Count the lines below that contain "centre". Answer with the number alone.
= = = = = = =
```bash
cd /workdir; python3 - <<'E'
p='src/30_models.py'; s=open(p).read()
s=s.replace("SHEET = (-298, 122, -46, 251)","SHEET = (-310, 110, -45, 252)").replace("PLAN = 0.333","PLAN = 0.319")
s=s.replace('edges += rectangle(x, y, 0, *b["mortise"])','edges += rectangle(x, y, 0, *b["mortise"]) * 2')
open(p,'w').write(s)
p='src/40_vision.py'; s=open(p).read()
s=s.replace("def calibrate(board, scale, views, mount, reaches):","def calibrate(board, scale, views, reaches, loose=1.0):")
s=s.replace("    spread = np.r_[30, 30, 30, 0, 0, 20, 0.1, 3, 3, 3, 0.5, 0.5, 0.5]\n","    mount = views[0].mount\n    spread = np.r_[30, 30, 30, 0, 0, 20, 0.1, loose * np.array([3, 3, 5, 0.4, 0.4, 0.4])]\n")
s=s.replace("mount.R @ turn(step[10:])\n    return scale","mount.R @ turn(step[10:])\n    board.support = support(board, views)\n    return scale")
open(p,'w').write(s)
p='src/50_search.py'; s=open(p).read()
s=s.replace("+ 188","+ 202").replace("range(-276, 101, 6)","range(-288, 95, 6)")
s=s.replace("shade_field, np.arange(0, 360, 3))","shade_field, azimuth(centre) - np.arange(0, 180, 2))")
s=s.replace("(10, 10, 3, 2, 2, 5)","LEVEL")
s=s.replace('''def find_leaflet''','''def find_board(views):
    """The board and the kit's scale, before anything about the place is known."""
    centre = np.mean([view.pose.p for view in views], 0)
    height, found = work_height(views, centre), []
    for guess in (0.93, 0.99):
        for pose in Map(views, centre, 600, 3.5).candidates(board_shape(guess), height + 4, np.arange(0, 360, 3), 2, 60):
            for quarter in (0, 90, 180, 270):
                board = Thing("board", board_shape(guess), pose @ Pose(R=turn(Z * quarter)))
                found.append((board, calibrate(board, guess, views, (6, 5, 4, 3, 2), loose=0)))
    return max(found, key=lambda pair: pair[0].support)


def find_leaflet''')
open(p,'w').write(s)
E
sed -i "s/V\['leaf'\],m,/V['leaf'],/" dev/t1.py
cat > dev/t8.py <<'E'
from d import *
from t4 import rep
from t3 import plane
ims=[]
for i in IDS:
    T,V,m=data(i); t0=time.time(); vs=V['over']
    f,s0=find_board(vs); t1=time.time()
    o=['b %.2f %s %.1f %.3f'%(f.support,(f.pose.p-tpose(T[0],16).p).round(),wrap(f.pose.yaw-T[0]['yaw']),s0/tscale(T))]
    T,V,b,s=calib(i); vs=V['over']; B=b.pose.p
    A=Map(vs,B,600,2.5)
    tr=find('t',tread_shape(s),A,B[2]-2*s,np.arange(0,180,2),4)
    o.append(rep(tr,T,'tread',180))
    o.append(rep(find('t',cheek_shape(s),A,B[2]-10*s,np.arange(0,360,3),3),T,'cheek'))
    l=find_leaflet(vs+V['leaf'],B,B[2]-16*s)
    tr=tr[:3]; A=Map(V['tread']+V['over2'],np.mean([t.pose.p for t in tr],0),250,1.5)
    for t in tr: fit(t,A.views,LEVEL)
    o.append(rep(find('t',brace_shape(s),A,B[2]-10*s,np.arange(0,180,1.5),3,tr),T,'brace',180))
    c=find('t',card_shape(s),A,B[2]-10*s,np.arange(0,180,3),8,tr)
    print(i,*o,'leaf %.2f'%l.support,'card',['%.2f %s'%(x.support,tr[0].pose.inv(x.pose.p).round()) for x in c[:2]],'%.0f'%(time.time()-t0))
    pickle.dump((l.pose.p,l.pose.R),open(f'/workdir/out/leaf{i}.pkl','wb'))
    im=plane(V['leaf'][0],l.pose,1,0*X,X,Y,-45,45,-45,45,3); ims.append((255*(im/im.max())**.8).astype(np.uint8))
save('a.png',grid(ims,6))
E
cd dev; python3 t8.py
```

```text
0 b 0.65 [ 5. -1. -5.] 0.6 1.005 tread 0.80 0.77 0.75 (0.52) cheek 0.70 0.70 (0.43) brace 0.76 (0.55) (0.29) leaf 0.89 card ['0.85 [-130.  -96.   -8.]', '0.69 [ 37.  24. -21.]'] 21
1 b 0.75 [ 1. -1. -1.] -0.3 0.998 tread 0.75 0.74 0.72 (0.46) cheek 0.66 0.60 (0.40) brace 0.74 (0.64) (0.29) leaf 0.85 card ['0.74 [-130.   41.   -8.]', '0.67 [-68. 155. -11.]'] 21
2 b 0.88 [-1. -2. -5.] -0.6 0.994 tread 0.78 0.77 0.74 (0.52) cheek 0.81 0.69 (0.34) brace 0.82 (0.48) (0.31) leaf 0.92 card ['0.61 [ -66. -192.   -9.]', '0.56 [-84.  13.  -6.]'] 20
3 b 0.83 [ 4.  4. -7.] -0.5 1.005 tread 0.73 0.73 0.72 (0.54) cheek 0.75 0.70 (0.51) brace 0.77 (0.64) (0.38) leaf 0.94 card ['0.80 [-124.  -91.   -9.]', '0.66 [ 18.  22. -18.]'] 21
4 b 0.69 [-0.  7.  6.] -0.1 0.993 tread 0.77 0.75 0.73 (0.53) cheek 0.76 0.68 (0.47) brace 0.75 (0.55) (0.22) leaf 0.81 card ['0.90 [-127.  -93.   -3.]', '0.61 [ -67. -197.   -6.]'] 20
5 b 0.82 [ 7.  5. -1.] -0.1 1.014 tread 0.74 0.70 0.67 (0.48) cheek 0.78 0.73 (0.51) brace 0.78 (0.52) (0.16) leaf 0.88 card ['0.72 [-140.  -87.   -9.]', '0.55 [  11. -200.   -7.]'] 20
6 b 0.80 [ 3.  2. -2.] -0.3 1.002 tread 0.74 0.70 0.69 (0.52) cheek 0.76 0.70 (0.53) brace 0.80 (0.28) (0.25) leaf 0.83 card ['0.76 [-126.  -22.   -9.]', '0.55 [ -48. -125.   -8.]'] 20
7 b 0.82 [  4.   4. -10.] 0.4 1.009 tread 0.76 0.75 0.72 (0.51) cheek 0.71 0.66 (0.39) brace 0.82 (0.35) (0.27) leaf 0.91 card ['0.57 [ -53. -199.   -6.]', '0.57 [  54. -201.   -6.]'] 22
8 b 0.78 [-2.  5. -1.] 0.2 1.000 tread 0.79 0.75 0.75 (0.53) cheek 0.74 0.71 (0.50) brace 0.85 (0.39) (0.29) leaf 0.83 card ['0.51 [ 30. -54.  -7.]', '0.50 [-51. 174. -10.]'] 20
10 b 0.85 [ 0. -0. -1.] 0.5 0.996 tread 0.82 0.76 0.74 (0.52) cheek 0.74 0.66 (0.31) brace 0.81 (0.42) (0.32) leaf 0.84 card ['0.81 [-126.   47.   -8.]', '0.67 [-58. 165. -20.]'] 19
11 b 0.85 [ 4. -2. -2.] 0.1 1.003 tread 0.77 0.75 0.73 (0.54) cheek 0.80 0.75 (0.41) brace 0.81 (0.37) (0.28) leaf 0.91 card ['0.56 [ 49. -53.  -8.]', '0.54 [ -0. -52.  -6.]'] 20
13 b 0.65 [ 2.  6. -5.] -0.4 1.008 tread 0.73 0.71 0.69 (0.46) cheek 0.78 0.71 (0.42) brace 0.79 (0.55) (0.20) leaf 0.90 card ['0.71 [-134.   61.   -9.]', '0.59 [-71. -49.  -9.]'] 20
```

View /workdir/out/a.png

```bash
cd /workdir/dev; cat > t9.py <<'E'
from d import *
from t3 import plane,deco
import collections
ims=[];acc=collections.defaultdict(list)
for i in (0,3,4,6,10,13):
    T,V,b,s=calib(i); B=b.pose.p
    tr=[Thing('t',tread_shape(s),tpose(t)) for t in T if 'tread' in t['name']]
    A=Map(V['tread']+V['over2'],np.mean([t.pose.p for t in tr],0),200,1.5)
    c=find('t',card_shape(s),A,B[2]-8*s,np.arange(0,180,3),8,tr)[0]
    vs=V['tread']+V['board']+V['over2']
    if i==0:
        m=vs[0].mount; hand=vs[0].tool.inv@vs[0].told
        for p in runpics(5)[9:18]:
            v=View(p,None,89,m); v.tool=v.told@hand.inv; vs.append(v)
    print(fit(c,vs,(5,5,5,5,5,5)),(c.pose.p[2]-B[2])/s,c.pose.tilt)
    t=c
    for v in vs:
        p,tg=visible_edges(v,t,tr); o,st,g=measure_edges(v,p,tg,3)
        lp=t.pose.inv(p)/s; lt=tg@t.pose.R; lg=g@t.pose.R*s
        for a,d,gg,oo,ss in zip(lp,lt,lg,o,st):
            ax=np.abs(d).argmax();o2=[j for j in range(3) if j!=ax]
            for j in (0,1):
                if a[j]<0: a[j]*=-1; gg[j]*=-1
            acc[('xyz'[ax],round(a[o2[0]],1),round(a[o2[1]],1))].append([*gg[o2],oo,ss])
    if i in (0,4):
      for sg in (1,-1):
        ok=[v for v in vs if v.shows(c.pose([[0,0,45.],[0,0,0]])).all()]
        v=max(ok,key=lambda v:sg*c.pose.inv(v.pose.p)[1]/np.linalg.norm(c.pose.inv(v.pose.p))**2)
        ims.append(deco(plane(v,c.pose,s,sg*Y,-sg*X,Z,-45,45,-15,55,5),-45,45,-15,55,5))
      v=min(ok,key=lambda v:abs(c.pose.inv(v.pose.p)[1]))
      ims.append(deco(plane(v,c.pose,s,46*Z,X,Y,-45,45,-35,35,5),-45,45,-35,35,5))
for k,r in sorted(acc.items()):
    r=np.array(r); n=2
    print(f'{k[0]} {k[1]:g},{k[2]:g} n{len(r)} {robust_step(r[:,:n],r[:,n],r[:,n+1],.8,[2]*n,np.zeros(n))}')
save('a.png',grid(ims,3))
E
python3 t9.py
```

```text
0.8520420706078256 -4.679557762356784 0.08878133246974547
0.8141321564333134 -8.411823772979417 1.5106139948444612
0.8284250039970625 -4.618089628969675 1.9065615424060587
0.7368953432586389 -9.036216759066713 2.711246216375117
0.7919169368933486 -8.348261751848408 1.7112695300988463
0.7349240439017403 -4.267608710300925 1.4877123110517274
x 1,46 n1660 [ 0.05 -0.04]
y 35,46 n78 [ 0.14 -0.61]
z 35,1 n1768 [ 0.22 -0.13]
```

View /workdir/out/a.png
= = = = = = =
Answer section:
4